Carretera perdida
Publicado el 04/06/2025 a las 13:00 por Mariana Olivera

—Te vas a morir.
—Cállate.
Ya había perdido la cuenta de cuántas veces le había ordenado callar en aquel infernal día de domingo. Nunca, en su vida, Aurelio había sentido tal calor. Desde pequeño, había crecido en los alrededores de aquella zona, pero nada se podía equiparar a la llamarada furiosa del sol, que, como mínimo, buscaba derretirle la piel.
Hace al menos siete horas caminaba por aquella ruta. Estimaba que era mediodía porque sentía cómo se le creaban ampollas en la cabeza; al menos podía decir que estaba al norte, pero tampoco estaba seguro. Los hijos de puta de los Pérez lo habían tirado unos kilómetros más atrás y, aunque había intentado apurar el paso, no había llegado a ningún lado.
—¿Sabes qué es lo peor? Morirse por pelotudo.
—Mira, pendeja de mierda, déjame en paz.
—No, solo digo que, de esa familia que mata gente solo por mirarlos con cara de orto, vas a pedirles plata; además, no les pagas. Eso para mí es morirse por pelotudo. Igual, qué sé yo, viste, ahora tengo que bancarme esta mierda de calor contigo.
—A vos nadie te invitó.
—Ah, no, y a vos tampoco, por lo visto. —Ella se rió y siguió caminando, tranquila, regocijándose.
El hombre contuvo el seco hálito. A lo lejos, se veía un charquito en la carretera; jamás pararía nadie por un charquito de agua sucia, seguramente lleno de larvas, pero para él era lo único que valía la pena ahora.
—No —advirtió ella.
Corrió; no importaba dejar gran parte de la piel de los pies por donde pisase. Corrió porque daba igual que perdiera el poco aliento húmedo que le quedaba. El siseo de la carne cocida apenas le permitió sentir el dolor al caer de rodillas. La euforia era tal que ni siquiera intentó hacer un cuenco con sus sucias y maltratadas manos; acercó su boca directamente al charco.
—¡Qué asco!
No sintió el alivio angelical del agua en su boca, sino un horrible entumecimiento; la suciedad le invadía con su insípido sabor y las piedras despiadadas le rasgaban la lengua calcinada. Ella lo miraba desde arriba con los brazos enjarronados, como con pena y desprecio. No le ofreció una mano; no lo haría. Quiso llorar, pero su cuerpo no podía regalarle el privilegio de la lágrima, no sin casi agua y ahora tampoco saliva. Su lengua ardía, se hinchaba.
De la nada se escuchó un sorbido prolongado. Allí estaba ella con un gran vaso.
—Dame —ordenó, pero ella solo lo miró y tomó otro sorbo—. ¡Que me des!

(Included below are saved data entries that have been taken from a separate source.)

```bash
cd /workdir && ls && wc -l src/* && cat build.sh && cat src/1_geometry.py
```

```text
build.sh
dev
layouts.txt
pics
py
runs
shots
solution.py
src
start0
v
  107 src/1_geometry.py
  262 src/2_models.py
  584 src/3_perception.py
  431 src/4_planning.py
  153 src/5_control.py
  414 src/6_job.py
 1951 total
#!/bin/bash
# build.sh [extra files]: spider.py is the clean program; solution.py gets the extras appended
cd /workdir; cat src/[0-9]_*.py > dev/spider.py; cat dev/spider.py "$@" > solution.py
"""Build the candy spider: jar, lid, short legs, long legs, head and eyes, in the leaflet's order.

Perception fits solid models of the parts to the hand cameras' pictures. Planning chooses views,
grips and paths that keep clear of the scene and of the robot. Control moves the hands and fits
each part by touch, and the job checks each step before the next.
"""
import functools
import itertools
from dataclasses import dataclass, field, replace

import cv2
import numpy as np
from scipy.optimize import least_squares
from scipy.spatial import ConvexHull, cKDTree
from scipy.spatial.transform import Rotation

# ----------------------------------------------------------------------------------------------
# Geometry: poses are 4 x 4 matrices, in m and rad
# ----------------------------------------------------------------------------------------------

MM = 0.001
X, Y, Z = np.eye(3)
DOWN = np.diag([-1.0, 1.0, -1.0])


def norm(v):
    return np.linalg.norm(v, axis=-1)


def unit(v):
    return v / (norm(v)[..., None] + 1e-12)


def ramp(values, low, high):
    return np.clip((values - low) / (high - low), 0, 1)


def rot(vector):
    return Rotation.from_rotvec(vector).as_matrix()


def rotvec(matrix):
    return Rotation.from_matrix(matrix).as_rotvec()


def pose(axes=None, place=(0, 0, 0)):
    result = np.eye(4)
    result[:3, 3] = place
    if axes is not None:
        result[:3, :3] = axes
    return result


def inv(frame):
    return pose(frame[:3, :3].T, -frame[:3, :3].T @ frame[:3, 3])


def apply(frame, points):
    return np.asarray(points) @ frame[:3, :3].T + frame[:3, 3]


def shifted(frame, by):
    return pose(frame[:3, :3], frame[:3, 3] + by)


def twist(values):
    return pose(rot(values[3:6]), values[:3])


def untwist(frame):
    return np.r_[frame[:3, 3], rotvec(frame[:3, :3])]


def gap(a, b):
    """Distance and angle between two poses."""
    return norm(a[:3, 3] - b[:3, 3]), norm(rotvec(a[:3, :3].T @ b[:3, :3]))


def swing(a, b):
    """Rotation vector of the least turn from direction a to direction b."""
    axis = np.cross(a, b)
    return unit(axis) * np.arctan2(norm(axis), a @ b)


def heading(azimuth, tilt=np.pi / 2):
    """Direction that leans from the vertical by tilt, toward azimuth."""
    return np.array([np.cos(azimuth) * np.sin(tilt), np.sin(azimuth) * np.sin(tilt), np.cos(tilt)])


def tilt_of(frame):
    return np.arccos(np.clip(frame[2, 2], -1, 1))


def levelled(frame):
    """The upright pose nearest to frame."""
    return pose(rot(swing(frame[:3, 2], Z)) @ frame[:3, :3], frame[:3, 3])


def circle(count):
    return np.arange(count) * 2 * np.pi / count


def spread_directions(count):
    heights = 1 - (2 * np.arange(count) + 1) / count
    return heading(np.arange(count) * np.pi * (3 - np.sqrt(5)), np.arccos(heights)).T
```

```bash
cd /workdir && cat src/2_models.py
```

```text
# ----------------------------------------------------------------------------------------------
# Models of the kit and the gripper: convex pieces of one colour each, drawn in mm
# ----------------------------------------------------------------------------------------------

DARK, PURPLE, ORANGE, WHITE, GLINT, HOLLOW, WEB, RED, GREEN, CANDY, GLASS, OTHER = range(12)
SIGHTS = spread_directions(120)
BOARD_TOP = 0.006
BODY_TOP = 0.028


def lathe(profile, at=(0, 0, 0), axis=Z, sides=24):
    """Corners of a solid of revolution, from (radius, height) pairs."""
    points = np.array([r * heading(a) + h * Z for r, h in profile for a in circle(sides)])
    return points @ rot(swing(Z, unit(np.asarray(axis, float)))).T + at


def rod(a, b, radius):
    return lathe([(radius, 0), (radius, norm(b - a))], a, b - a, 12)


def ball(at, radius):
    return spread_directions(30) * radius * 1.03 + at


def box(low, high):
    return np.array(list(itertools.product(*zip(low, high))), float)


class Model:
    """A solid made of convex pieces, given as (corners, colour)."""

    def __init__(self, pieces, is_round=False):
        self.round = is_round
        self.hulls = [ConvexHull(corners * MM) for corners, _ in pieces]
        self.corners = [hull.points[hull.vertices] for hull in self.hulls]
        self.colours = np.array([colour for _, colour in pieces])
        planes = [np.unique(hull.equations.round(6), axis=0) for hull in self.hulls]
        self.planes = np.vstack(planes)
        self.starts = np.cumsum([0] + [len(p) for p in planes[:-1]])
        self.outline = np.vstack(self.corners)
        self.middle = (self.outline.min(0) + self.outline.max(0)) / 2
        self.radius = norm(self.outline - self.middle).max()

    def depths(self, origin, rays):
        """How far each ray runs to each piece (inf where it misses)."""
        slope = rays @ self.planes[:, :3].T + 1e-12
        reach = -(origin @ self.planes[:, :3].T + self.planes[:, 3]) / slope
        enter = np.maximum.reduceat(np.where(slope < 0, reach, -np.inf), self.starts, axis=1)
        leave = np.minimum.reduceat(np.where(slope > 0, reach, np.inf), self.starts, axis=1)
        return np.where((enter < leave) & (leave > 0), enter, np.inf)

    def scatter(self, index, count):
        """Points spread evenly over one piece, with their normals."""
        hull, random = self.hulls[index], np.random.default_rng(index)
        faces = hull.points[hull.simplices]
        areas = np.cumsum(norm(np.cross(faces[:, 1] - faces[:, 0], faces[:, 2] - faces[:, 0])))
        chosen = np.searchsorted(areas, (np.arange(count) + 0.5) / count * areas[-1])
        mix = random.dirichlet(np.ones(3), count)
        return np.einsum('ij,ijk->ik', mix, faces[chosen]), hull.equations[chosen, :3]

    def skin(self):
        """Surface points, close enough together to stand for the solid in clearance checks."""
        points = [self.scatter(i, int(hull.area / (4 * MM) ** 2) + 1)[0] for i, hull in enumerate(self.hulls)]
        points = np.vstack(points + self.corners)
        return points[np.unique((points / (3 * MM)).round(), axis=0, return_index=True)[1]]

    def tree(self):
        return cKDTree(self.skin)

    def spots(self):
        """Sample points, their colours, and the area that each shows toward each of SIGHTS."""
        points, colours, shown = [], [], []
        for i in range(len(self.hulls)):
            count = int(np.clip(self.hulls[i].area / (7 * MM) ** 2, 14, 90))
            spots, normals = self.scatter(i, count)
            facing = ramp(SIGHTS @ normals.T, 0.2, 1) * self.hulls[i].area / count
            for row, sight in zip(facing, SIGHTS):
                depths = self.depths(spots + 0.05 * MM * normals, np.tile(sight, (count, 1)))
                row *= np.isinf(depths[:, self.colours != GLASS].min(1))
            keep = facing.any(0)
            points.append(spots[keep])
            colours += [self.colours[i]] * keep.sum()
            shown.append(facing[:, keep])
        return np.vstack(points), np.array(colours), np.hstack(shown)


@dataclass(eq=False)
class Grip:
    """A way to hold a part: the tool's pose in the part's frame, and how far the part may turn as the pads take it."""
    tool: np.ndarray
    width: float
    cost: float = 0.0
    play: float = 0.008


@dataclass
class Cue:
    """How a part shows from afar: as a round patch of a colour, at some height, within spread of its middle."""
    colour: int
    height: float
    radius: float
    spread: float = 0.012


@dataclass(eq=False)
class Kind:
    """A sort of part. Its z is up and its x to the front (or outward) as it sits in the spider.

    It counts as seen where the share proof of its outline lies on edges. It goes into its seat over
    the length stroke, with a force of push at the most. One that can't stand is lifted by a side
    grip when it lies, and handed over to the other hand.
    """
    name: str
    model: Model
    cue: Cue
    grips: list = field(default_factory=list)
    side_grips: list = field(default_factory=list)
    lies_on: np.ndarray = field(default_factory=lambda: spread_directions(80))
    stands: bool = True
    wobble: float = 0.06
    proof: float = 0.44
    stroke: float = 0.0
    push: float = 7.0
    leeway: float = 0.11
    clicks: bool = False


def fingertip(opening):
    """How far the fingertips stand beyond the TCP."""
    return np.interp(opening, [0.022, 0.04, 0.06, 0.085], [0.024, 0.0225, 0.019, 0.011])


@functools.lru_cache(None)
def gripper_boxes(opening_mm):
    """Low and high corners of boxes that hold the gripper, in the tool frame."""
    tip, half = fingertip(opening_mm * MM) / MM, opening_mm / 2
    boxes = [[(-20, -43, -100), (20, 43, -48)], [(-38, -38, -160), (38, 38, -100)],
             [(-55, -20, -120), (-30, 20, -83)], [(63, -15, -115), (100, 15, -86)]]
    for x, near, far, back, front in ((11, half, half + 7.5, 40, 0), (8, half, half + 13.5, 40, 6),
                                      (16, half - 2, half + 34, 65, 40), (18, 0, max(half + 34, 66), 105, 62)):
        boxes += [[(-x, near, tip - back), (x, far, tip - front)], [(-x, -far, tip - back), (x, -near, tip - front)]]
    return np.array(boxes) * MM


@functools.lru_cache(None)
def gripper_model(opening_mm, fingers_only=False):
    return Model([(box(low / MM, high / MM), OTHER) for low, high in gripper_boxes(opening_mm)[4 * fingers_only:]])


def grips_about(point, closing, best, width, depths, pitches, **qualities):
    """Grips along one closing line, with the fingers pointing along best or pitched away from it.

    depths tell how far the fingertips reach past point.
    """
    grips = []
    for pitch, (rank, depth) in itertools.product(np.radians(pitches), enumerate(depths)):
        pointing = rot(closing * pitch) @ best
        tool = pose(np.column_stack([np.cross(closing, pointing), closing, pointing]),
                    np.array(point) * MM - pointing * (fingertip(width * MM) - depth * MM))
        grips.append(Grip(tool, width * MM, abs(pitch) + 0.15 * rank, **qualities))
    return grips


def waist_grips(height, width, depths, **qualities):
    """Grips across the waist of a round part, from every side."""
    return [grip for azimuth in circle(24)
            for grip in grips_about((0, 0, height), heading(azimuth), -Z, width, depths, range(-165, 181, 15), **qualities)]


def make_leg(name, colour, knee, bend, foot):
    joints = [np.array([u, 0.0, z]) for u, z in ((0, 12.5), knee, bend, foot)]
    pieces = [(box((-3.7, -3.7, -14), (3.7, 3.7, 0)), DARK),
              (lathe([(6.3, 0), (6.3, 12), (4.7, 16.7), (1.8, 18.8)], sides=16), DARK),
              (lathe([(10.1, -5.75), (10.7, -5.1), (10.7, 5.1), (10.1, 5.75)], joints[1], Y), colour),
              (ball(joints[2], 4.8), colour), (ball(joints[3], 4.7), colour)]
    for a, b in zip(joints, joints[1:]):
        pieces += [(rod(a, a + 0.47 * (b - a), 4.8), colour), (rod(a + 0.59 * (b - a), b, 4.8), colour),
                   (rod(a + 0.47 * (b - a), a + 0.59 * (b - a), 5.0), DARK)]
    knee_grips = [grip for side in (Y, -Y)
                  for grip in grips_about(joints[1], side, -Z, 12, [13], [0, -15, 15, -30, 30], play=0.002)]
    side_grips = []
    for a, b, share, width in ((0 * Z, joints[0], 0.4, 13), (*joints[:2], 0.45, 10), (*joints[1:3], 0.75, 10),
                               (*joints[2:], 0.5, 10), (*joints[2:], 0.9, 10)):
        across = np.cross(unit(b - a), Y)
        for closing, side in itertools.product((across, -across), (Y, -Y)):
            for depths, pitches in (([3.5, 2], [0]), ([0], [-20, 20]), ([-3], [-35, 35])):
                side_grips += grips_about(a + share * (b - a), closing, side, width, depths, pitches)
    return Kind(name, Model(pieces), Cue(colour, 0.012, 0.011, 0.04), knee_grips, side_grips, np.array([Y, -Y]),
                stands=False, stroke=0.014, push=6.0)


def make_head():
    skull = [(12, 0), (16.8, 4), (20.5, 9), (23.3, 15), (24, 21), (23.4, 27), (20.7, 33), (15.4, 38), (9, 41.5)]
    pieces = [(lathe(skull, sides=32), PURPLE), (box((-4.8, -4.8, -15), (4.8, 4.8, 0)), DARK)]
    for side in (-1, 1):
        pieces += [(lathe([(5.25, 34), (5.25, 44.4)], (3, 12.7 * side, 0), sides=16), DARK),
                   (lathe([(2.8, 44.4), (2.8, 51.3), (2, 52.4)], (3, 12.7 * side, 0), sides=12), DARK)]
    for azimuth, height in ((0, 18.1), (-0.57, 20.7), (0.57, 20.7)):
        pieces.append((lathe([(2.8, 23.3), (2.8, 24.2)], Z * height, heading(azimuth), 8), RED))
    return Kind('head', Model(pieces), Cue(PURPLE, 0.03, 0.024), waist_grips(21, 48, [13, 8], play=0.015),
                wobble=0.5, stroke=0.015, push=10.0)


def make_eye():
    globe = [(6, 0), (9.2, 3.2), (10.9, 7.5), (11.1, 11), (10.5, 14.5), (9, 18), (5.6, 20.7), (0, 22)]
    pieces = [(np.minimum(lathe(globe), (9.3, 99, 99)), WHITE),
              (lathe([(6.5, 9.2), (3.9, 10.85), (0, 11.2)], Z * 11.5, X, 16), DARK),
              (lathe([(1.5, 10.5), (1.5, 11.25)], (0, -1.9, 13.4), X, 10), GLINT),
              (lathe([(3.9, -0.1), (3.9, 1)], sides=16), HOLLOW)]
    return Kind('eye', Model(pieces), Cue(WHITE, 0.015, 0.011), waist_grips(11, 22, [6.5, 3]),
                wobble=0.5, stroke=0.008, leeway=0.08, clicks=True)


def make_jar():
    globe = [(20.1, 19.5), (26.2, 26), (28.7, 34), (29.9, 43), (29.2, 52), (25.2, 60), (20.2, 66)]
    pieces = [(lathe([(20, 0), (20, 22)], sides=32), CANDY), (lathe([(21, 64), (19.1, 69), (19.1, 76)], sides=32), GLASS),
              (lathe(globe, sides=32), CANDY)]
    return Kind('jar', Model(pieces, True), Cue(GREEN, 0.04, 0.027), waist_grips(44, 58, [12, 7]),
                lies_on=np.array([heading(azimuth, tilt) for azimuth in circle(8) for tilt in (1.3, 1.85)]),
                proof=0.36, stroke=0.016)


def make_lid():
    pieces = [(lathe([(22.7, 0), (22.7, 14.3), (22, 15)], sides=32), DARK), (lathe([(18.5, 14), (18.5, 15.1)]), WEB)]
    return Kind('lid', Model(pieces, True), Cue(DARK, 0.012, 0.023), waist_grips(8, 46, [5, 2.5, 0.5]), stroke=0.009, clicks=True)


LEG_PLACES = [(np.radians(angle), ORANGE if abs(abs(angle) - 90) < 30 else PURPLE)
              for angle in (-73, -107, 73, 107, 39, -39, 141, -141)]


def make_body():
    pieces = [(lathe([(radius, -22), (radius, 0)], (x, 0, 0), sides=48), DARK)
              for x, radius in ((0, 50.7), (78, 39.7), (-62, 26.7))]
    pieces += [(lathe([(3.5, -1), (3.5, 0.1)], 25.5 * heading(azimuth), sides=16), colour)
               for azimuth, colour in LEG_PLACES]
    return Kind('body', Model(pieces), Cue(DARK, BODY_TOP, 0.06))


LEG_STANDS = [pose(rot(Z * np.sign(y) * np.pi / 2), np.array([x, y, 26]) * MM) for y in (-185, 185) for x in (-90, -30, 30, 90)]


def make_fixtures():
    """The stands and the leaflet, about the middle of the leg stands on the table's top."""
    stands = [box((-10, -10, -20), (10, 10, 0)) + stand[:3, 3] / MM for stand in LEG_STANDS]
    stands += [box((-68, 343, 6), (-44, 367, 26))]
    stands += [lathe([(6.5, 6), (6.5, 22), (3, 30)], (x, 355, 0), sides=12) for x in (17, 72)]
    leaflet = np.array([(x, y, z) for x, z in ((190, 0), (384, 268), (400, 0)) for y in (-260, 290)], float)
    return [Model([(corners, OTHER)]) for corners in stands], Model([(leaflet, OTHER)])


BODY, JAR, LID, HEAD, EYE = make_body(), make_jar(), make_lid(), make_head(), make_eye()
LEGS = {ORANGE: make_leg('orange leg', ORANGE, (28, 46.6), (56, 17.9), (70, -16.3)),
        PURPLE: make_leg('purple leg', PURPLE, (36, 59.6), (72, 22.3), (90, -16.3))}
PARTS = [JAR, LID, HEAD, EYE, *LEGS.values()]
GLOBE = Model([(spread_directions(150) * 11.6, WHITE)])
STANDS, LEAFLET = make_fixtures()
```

—¿Cómo? —esa pregunta fue suficiente.
Al levantarse, vio los trozos de sí que dejaba atrás; los ignoró, al igual que al dolor.
—Suponiendo que llegas... —Ella dio unos saltitos hacia adelante con su largo y negro pelo ondulado, como si gozara de una brisa inexistente para el resto; un anhelo que, si le fuera ofrecido a Aurelio, sería capaz de vender su alma por un poco—. Cosa que dudo. ¿Qué vas a hacer? Porque, siendo honestos, no puedes volver. O sea, si el mundo tiene tanta misericordia (que claramente no la tiene) para permitir que una mugre como tú llegue a un pueblito y te ayuden después de ver la marca en ese brazo... —Le agarró para examinar la peor de sus quemaduras, como si no la conociera ya. Estaba infectándose, palpitaba de una manera horrorosa y en sus rebodes se iba formando una costra de color amarillo. Ella también la tenía, o eso suponía, pero por más que le repasó el cuerpo, no encontró rastro de ella, mucho menos de vestigios del desierto—. ¿Tienes familia? Supongo que si ya no eras padre, abandonico lo vas a ser. No es como que puedas pasarle un mensajito: “Sí, te dejé, pero es que me iban a matar”, sano para cualquier infancia. —Se detuvo frente a él, penetrando con sus ojos verdes; era pecosa, pero no a causa del sol como la mayoría de los del pueblo, sino por una genética privilegiada. Sí, era parecida a su hija, pero claro, la niña había salido del lado de su madre, no con la cara huesuda, la barba y el pelo a medio crecer, flacucho y con suerte gozaba de una nariz no tan torcida.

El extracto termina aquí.